Grâce soit rendue à Me. Sergio Tomo, avocat de la défense équato-guinéen, dont les plaidoiries ont tout le long du procès eu la vertu de sortir la salle de sa torpeur. « La France a eu un grand président, appelé François Mitterrand. Il a eu un conseiller pour l’Afrique, appelé Jean-Christophe Mitterrand, qu’en Afrique on appelait Papamadi, a-t-il malicieusement développé. Et le président Chirac a eu comme conseiller de communication Claude Chirac, sa fille. L’Afrique n’a pas besoin de leçons. » Il s’est, comme à son habitude, fendu d’un proverbe africain. On se souvient avec émotion de celui de sa première plaidoirie, « si le crabe ne peut pas danser, c’est parce qu’il a trop de pattes. C’est le problème de maître Bourdon, il a trop de pattes », lorsque l’avocat de Transparency International semblait se disperser. Cette fois, il en a choisi un de l’ethnie fang : « Trop de revenants dans un rêve gâtent le rêve. » Parmi ces revenants, les représentants des 19 partis d’opposition de la Cored, la Société générale, par laquelle l’argent a transité, mais qui n’est pas mise en cause. Et enfin, la compétence de la France à « caractériser cette affaire. » « Riche politiquement, mais pauvre juridiquement », juge-t-il…

Ultime péripétie

Dehors, Luis Acogo Nchama, trésorier du Parti du progrès, l’un des partis d’opposition représentés par la Cored, petit homme rond soufflant dans son costume, s’est assis, pour prendre l’air, près des escaliers de la sortie.

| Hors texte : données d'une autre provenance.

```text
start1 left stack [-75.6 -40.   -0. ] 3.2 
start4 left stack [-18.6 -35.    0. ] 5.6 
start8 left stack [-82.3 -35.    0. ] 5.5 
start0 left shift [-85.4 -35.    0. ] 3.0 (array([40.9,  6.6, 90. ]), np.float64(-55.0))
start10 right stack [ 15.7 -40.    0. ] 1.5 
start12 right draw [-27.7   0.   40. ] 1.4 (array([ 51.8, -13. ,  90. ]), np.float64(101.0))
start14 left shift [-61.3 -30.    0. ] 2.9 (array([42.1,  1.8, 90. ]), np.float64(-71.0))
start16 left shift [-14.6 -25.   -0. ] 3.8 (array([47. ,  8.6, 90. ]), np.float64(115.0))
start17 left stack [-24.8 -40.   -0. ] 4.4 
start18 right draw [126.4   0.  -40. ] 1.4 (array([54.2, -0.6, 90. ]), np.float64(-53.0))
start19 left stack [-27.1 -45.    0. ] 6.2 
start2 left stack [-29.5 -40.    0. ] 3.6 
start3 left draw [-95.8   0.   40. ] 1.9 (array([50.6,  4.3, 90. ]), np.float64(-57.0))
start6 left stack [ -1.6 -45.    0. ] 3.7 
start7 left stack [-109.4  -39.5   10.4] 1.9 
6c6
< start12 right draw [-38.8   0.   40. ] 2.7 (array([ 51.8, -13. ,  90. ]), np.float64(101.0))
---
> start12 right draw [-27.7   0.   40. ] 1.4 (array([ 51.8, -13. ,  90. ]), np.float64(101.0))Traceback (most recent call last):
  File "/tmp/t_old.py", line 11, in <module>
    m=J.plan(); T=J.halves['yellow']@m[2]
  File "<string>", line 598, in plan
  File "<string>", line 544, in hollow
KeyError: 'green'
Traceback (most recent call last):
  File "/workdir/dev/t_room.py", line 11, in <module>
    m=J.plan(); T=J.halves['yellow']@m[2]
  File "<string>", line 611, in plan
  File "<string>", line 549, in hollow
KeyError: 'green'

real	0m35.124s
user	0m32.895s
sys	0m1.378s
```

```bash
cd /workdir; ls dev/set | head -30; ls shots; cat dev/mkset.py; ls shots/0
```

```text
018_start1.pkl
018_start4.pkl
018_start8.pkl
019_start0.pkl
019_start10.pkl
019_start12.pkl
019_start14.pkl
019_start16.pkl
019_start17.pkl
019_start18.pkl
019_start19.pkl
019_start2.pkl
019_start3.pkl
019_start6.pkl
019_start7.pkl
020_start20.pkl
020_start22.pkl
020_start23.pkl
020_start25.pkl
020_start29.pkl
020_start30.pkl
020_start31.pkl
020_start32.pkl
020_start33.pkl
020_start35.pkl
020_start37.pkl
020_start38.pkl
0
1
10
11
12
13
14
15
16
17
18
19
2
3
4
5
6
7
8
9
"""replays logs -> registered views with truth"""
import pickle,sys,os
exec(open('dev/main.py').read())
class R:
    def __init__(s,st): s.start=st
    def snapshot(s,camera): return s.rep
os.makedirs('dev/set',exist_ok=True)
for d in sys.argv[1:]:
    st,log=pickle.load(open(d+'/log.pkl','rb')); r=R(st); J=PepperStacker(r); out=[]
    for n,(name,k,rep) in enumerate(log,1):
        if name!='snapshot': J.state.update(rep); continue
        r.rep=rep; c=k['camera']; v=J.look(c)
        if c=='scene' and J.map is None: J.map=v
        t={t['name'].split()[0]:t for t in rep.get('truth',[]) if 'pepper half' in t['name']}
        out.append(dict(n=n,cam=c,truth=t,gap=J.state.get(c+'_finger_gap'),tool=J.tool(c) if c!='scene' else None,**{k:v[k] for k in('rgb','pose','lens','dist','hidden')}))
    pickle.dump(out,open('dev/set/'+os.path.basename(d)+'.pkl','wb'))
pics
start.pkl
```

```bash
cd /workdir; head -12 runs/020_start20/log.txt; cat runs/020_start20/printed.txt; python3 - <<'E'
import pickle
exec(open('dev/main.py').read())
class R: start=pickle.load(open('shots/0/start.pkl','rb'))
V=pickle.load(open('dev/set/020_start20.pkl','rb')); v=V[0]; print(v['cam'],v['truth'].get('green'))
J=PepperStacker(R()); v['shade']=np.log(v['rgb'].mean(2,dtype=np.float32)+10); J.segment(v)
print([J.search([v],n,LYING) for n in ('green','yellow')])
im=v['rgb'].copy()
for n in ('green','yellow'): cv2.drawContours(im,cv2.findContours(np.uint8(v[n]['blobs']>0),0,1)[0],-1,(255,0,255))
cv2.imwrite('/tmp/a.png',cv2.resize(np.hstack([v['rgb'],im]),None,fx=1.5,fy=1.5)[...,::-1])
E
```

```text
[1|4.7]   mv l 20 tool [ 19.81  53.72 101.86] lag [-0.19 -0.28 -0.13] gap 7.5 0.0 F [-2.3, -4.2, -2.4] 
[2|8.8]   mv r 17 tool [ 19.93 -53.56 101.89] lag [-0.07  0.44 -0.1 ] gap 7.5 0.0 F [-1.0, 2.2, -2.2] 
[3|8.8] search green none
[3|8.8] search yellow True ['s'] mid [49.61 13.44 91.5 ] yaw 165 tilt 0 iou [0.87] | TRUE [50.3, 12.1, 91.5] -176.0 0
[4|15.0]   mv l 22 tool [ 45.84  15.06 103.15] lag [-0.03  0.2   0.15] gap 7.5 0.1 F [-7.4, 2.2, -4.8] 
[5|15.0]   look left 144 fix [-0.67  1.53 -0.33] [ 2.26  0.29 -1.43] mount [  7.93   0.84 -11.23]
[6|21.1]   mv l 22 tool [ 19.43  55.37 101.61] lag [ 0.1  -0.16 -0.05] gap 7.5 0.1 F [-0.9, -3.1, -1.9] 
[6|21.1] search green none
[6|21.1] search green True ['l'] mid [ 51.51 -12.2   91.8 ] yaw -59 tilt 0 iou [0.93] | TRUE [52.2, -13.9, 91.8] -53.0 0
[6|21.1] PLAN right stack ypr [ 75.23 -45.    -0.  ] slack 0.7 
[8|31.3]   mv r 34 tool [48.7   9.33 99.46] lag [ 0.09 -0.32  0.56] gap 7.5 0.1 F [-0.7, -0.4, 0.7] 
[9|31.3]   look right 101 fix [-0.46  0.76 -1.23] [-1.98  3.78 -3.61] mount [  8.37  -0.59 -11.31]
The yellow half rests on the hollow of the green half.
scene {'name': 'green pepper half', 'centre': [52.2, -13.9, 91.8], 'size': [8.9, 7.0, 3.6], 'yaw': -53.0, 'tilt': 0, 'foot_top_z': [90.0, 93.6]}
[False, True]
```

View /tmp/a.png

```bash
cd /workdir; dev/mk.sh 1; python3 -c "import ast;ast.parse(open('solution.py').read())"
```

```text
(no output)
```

Il sourit : « Pour Teodorin, ne plus pouvoir passer par la France, c’est la mort ! Il a été élevé ici, il a vécu avec la jet-set. Et puis il y a des procès en Suisse, en Espagne, l’étau se resserre. Même si le véritable criminel, c’est son père. » Me Bourdon, s’adressant au tribunal, n’avait pas mâché ses mots : « Ce procès est historique, votre jugement sera très attendu en Afrique et ailleurs, il sera l’honneur de la justice française. » Marsigny s’était amusé : « Votre décision participerait de la création d’un nouvel ordre mondial ni plus ni moins… » Ce qui est sûr, c’est que l’on n’a pas fini d’entendre parler des biens mal acquis : dernière péripétie en date, Teodoro Obiang, le père du prévenu et président de la Guinée équatoriale, a annoncé qu’il porterait plainte, avec les présidents gabonais Bongo et congolais Sassou Nguesso, eux aussi concernés, contre Transparency International. Le verdict du tribunal correctionnel de Paris pour le volet équato-guinéen, qui doit tomber le 27 octobre, marquera sans doute une étape décisive, mais pas finale, à l’affaire.